In North Iceland, extensional plate motion is accommodated by the Northern Volcanic Zone, a set of en-echelon volcanic systems, and the Tjörnes Fracture Zone, a transform offset in the mid-Atlantic Ridge consisting of two parallel transform lineaments. The southern lineament, the Húsavík–Flatey fault, is a 100 km-long right-lateral strike slip fault that has not ruptured for more than 140 years and poses a significant seismic hazard to Húsavík, a fishing town located by the fault, and to other coastal communities. We present results of InSAR time-series analysis data spanning almost two decades (1992–2009) that show extensional and interseismic deformation within the Northern Volcanic Zone and the on-shore part of the Tjörnes Fracture Zone. The results also exhibit transient inflation at Theistareykir volcano, deflation at Krafla central volcano and a broad uplift north of Krafla. The current plate extension is not uniform across the Northern Volcanic Zone, but concentrated at the western fissures of the Theistareykir volcanic system and the outermost fissures of the Krafla fissure swarm.

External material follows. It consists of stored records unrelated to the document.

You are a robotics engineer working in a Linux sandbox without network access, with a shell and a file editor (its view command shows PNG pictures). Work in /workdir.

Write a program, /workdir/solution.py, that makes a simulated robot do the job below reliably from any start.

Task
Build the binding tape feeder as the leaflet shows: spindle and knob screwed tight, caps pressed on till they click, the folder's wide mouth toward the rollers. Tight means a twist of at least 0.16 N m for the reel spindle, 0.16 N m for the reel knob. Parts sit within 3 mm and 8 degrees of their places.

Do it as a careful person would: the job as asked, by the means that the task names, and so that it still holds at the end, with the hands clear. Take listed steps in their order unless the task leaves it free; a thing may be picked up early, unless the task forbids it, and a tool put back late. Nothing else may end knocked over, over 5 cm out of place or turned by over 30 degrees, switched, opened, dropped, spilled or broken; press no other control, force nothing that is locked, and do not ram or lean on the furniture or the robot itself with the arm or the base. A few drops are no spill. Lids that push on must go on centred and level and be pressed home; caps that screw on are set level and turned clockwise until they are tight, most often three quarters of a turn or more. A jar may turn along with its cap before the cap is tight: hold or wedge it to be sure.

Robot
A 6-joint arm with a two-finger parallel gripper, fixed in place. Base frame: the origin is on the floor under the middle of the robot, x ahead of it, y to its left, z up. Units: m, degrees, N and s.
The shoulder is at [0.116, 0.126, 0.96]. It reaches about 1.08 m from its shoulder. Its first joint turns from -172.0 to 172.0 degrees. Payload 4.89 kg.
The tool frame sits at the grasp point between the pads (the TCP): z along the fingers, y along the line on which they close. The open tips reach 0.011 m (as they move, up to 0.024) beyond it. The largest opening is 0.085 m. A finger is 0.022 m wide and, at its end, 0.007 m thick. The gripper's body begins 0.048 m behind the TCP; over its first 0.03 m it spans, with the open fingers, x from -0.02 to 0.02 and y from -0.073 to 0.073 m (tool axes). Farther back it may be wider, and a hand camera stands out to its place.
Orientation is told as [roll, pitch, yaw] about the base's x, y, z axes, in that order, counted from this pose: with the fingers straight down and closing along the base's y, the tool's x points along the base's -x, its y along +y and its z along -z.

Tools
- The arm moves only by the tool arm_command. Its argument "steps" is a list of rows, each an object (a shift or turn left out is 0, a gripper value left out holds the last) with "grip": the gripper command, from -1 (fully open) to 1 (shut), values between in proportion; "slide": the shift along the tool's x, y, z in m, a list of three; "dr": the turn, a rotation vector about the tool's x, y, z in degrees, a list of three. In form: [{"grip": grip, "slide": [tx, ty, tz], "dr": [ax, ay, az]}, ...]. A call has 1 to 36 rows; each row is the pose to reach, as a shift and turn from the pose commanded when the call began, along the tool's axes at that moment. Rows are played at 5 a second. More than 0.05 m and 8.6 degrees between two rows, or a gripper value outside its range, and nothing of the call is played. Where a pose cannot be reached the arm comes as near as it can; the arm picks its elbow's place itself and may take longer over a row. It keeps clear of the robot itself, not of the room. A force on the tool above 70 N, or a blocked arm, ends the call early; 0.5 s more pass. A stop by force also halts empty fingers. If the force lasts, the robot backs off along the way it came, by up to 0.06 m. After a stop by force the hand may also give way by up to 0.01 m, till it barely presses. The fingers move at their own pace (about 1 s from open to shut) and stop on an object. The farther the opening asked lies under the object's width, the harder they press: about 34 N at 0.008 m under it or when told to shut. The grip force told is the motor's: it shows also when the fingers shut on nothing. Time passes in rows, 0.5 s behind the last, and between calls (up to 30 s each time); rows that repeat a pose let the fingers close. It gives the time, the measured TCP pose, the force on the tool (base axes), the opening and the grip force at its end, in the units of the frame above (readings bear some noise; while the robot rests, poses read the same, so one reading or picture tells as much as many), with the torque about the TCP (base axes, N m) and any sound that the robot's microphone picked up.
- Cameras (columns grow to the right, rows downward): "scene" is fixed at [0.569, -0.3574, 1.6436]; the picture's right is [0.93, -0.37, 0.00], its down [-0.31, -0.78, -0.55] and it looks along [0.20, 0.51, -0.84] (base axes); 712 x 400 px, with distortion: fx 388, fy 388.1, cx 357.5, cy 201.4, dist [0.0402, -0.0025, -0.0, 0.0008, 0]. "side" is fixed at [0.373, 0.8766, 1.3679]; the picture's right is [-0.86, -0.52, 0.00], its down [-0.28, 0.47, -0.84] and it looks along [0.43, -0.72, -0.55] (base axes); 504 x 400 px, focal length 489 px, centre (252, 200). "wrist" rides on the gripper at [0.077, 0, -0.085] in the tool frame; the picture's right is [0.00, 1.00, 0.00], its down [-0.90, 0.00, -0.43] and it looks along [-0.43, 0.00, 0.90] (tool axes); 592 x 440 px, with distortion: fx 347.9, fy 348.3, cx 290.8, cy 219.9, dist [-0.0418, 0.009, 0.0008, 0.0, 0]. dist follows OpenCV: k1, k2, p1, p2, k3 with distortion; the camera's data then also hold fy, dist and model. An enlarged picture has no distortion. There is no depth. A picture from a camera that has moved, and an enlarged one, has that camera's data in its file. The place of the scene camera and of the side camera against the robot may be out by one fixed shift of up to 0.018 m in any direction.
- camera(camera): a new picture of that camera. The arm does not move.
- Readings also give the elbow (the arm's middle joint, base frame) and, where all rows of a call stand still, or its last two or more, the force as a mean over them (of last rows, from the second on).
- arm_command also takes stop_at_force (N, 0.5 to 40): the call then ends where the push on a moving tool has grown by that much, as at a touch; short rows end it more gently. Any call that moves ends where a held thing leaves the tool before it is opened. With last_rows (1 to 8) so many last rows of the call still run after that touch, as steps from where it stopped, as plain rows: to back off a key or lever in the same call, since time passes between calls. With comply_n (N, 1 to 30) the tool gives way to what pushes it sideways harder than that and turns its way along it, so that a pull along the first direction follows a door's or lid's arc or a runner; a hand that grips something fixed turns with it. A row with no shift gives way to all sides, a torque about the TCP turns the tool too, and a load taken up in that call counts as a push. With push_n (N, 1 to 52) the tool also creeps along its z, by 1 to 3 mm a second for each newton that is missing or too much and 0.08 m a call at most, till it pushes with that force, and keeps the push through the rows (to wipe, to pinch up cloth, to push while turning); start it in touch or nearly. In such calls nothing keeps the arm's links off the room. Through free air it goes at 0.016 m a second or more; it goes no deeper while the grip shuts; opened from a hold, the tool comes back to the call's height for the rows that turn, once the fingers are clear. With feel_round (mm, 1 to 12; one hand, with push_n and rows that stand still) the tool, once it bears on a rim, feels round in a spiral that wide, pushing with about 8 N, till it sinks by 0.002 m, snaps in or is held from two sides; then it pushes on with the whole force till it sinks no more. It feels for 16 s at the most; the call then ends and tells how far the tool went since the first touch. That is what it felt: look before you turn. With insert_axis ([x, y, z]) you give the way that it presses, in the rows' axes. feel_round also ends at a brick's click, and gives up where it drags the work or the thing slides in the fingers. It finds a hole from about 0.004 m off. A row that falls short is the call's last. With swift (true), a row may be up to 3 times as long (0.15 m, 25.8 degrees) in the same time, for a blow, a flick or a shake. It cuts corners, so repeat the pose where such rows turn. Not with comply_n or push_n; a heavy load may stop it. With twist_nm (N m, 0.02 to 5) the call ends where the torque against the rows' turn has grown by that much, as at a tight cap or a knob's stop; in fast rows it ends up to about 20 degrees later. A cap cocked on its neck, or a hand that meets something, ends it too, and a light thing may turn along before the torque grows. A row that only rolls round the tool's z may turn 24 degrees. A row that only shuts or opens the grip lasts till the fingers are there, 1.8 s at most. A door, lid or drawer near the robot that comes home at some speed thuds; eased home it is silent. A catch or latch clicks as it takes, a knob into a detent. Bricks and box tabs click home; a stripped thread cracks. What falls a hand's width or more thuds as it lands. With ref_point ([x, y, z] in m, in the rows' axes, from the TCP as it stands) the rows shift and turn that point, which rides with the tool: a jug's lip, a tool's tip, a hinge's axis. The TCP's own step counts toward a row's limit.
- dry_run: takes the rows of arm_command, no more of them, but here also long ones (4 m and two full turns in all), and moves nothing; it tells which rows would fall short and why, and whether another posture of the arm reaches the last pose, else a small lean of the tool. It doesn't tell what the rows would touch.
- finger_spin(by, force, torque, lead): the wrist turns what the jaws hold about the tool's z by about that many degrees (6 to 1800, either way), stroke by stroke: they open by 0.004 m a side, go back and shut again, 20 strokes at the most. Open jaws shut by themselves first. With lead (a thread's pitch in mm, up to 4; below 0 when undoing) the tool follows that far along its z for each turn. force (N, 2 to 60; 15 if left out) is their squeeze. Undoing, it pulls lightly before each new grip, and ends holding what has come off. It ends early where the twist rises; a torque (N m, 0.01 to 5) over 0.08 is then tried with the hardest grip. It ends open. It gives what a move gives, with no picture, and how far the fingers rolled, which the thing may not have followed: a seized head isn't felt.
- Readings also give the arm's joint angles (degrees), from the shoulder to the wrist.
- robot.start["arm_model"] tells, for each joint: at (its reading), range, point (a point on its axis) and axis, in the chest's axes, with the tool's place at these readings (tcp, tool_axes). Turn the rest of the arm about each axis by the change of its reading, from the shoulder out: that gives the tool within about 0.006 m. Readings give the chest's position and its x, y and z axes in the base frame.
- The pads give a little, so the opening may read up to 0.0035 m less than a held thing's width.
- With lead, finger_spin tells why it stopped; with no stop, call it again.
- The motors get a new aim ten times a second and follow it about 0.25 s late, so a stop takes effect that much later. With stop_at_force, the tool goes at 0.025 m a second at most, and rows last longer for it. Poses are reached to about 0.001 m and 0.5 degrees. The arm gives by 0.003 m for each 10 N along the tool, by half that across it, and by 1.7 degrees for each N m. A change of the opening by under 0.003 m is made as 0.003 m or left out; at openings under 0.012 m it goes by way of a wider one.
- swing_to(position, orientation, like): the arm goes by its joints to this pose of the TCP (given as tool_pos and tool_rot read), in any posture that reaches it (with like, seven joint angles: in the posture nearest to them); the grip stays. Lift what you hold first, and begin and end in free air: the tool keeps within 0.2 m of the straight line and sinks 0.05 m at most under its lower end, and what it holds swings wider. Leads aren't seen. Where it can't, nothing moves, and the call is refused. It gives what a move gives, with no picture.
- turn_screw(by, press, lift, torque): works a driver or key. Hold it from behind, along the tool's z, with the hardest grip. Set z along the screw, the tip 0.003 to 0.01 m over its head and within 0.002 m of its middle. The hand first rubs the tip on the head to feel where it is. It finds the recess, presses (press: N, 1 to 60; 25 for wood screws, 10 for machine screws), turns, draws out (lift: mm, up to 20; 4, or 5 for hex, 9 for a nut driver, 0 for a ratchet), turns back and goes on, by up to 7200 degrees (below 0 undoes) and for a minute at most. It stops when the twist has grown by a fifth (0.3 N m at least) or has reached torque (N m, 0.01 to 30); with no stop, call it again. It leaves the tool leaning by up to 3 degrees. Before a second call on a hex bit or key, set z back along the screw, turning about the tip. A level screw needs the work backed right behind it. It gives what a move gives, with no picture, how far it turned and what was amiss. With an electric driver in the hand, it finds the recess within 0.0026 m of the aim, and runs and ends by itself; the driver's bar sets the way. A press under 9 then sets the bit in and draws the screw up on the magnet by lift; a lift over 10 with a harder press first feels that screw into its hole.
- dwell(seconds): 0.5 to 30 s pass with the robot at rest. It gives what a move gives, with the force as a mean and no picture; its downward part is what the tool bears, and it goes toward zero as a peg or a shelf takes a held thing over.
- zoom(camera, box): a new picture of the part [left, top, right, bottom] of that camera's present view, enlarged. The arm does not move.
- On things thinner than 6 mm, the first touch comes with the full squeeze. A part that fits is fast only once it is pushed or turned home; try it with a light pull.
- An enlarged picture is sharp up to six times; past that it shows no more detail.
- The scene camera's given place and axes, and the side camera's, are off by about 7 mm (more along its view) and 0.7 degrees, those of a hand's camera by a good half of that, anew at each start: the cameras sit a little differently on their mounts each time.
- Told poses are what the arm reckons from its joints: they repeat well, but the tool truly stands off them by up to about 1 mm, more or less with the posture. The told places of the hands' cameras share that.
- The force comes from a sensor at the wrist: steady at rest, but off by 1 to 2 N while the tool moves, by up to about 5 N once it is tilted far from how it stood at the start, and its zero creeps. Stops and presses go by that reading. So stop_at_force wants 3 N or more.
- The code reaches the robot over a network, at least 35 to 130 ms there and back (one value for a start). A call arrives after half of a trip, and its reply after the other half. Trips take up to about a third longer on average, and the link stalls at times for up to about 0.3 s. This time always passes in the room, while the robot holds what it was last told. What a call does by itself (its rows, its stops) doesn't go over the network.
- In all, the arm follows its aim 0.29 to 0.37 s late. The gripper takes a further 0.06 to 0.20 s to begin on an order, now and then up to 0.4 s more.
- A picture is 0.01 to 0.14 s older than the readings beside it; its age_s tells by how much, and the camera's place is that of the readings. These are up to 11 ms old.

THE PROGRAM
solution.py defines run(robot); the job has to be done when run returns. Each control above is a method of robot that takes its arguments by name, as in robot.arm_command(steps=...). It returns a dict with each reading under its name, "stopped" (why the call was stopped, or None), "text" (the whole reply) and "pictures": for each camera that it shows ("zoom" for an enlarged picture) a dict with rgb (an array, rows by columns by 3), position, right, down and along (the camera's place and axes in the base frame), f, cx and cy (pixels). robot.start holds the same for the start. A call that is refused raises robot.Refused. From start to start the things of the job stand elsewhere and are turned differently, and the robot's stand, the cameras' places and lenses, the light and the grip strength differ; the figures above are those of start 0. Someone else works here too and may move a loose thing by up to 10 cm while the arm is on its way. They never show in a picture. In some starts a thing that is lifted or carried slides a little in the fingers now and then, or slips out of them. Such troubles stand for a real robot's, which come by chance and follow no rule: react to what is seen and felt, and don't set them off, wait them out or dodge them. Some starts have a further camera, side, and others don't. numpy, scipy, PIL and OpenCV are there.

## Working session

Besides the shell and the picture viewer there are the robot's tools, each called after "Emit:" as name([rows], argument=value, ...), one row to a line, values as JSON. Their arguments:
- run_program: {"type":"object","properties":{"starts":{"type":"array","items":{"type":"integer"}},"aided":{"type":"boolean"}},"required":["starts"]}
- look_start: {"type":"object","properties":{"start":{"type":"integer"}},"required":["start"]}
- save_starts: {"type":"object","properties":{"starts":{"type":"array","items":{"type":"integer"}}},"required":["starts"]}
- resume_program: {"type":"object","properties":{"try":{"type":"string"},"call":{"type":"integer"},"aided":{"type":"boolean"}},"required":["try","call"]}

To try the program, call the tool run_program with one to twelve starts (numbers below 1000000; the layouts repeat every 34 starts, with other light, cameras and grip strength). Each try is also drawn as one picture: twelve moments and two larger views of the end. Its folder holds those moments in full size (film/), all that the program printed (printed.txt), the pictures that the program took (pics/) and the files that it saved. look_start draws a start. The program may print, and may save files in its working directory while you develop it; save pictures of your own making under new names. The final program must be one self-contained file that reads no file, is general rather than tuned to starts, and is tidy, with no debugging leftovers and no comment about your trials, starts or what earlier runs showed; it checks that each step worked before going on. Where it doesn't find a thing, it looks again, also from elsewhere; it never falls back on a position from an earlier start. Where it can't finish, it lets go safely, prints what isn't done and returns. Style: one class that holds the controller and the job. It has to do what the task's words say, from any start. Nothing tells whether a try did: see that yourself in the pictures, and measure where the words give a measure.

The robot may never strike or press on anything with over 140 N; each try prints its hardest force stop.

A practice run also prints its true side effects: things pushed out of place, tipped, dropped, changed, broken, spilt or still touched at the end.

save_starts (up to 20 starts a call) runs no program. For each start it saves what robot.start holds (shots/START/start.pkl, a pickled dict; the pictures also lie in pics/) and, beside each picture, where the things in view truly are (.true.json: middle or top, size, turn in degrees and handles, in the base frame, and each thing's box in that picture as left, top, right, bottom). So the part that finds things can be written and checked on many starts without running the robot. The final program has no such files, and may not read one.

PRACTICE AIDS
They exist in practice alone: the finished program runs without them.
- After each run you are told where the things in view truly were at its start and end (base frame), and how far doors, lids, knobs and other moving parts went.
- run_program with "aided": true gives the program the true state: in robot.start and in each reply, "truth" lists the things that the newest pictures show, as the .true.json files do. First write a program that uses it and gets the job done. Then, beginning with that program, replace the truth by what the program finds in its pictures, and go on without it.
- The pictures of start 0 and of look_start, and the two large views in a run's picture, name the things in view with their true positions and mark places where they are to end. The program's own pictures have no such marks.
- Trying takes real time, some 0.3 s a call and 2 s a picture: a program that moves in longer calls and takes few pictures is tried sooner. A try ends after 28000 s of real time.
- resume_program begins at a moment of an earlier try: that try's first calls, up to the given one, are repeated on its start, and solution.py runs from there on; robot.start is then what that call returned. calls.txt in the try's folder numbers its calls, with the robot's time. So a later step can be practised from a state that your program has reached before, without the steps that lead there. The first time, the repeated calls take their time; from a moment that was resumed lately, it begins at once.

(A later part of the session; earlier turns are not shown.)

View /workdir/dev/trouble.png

We combine a back-slip plate boundary model with a set of point pressure sources representing volcanic changes to describe the current extensional plate boundary deformation and update the previous estimations of the locking depth and slip rate of the Húsavík–Flatey fault that were based on GPS data alone. Using different combinations of input data, we find that the Húsavík–Flatey fault has a locking depth of 6–10 km and, with a slip rate of 6–9 mm/yr, is accommodating about a third of the full transform motion. We furthermore show that while the InSAR data provide important constraints on the volcanic deformation within the NVZ, they do not significantly improve the model parameter estimation for the HFF, as the dense GPS network appears to better capture the deformation across the fault.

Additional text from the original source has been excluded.